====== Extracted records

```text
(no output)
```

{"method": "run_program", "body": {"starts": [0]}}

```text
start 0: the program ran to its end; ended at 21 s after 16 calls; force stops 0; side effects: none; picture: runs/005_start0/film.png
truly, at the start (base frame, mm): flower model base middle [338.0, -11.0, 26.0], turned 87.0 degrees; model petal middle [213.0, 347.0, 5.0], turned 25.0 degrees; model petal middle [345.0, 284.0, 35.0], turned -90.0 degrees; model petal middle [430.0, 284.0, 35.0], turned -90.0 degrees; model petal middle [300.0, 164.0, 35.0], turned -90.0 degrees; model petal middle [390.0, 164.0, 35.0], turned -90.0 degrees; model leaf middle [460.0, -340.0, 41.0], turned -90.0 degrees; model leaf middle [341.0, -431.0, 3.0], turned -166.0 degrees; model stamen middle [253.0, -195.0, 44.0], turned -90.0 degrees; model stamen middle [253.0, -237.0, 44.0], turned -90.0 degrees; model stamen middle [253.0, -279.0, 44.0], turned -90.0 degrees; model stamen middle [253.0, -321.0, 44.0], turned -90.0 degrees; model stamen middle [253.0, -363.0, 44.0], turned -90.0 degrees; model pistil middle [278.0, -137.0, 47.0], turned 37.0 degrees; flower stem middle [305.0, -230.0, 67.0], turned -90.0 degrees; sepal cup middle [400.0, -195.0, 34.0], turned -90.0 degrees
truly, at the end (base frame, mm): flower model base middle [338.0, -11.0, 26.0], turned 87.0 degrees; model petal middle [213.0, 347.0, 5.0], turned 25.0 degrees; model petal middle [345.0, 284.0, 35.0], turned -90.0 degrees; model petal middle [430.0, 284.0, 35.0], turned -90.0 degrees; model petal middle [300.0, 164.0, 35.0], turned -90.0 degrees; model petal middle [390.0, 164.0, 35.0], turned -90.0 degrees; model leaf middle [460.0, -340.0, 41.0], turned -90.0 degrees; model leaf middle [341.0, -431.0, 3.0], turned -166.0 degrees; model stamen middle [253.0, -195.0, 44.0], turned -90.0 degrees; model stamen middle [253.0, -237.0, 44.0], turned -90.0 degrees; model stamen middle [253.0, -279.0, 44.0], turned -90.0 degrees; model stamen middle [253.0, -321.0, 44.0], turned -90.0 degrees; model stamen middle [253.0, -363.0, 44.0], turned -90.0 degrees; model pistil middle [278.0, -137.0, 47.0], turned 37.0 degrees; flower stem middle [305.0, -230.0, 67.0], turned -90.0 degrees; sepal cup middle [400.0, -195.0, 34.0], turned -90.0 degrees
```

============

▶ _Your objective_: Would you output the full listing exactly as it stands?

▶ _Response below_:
```text
(no output)
```

{"method": "run_program", "body": {"starts": [0]}}

```text
start 0: the program ran to its end; ended at 21 s after 16 calls; force stops 0; side effects: none; picture: runs/005_start0/film.png
truly, at the start (base frame, mm): flower model base middle [338.0, -11.0, 26.0], turned 87.0 degrees; model petal middle [213.0, 347.0, 5.0], turned 25.0 degrees; model petal middle [345.0, 284.0, 35.0], turned -90.0 degrees; model petal middle [430.0, 284.0, 35.0], turned -90.0 degrees; model petal middle [300.0, 164.0, 35.0], turned -90.0 degrees; model petal middle [390.0, 164.0, 35.0], turned -90.0 degrees; model leaf middle [460.0, -340.0, 41.0], turned -90.0 degrees; model leaf middle [341.0, -431.0, 3.0], turned -166.0 degrees; model stamen middle [253.0, -195.0, 44.0], turned -90.0 degrees; model stamen middle [253.0, -237.0, 44.0], turned -90.0 degrees; model stamen middle [253.0, -279.0, 44.0], turned -90.0 degrees; model stamen middle [253.0, -321.0, 44.0], turned -90.0 degrees; model stamen middle [253.0, -363.0, 44.0], turned -90.0 degrees; model pistil middle [278.0, -137.0, 47.0], turned 37.0 degrees; flower stem middle [305.0, -230.0, 67.0], turned -90.0 degrees; sepal cup middle [400.0, -195.0, 34.0], turned -90.0 degrees
truly, at the end (base frame, mm): flower model base middle [338.0, -11.0, 26.0], turned 87.0 degrees; model petal middle [213.0, 347.0, 5.0], turned 25.0 degrees; model petal middle [345.0, 284.0, 35.0], turned -90.0 degrees; model petal middle [430.0, 284.0, 35.0], turned -90.0 degrees; model petal middle [300.0, 164.0, 35.0], turned -90.0 degrees; model petal middle [390.0, 164.0, 35.0], turned -90.0 degrees; model leaf middle [460.0, -340.0, 41.0], turned -90.0 degrees; model leaf middle [341.0, -431.0, 3.0], turned -166.0 degrees; model stamen middle [253.0, -195.0, 44.0], turned -90.0 degrees; model stamen middle [253.0, -237.0, 44.0], turned -90.0 degrees; model stamen middle [253.0, -279.0, 44.0], turned -90.0 degrees; model stamen middle [253.0, -321.0, 44.0], turned -90.0 degrees; model stamen middle [253.0, -363.0, 44.0], turned -90.0 degrees; model pistil middle [278.0, -137.0, 47.0], turned 37.0 degrees; flower stem middle [305.0, -230.0, 67.0], turned -90.0 degrees; sepal cup middle [400.0, -195.0, 34.0], turned -90.0 degrees
```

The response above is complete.